Il concetto di "gloriosa derrota" proprio non ci appartiene, ci siamo dimostrati capaci di qualsiasi bassezza pur di correre in soccorso del vincitore: il giorno in cui scriveva questo delirio, l'8 settembre, dovrebbe ricordargli qualcosa.
Questo stesso Blog é intitolato ad una "gloriosa derrota"; e ce ne furono diverse altre nella storia italiana.
Una per tutte: Canne, sempre nelle Puglie, dove vennero azzerate in un sol colpo tutte le risorse -non solo militari- di Roma.
Allora non si saltò il fosso ma si continuò a combattere.
Oggi tutto é dimenticato, tutto viene rimosso.

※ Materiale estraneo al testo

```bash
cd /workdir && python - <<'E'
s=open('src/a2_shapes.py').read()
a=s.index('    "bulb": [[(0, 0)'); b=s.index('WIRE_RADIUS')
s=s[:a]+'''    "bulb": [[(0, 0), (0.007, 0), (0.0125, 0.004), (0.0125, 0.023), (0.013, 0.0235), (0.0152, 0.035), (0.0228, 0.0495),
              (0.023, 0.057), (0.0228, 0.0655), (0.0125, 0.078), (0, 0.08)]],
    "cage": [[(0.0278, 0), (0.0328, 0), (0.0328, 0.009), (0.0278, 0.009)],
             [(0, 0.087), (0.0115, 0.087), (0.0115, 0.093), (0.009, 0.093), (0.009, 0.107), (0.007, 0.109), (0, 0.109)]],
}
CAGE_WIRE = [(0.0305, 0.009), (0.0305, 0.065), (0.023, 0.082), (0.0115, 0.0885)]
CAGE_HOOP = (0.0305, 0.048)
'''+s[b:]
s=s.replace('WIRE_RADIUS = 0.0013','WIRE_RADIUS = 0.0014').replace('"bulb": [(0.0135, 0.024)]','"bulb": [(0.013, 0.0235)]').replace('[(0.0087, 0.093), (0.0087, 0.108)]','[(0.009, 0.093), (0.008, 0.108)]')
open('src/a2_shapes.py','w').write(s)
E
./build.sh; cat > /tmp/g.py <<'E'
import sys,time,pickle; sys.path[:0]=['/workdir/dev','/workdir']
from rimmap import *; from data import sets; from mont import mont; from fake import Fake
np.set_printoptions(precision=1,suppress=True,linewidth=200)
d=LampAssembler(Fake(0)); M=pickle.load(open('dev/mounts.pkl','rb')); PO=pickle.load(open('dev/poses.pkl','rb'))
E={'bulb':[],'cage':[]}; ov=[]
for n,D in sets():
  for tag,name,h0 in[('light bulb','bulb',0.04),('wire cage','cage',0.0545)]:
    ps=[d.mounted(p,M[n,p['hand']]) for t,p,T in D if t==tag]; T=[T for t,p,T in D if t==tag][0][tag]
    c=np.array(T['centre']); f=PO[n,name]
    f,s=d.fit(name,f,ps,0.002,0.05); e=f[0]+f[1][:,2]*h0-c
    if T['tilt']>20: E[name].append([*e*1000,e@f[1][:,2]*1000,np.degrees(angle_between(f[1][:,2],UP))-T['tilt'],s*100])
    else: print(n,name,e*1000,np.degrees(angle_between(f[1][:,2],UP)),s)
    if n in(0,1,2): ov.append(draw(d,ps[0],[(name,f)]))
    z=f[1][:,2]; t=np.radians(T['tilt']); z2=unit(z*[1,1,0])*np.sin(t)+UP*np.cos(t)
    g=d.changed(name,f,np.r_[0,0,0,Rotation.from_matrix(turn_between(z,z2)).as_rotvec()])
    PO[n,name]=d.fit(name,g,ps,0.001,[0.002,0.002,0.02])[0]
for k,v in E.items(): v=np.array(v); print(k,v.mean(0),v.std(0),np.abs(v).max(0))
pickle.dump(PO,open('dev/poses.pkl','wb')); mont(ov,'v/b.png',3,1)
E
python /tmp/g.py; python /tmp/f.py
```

Il nostro orgoglio nazionale é tutto per l'8 settembre, mentre le uniche canne conosciute non sono quelle del luogo della sanguinosa battaglia fra Roma e Cartagine.
Anche per questo la mistificazione storica -piccola e grande- ha buon gioco.
Merlo scrive senza vergogna che l'Italia é altresì orgogliosa dell'eroico 1-4 incassato dal Brasile nella finale del 1970 ('68 secondo Merlo: il richiamo della foresta...), quando sono in molti a ricordare i pomodori che accolsero il ritorno degli "eroi" azzurri, rei di avere ceduto in finale contro una delle squadre più forti di sempre e solo quando la stanchezza dei supplementari giocati in semifinale si fece sentire.
Orgogliosi del pianto di Franz Baresi sulla spalla di Arrigo Sacchi dopo essere arrivati ad undici metri dal titolo mondiale?
Certo, come no...
Ricordo uno spot della Wind che cambiava la storia (quello che fa anche Merlo) pur di farci vedere come avremmo davvero voluto che andasse a finire.
Quanto a Dorando Pietri gli onori iniziali arrivarono tutti da oltreconfine: l'articolo di Conan Doyle come la sinfonia di Irving.
In seguito, dopo aver visto l'ottimo affare fatto dal maratoneta emiliano, che barattò -suo malgrado- la medaglia d'oro olimpica con la fama mondiale, spuntarono mostre, rassegne e quant'altro a lui dedicate.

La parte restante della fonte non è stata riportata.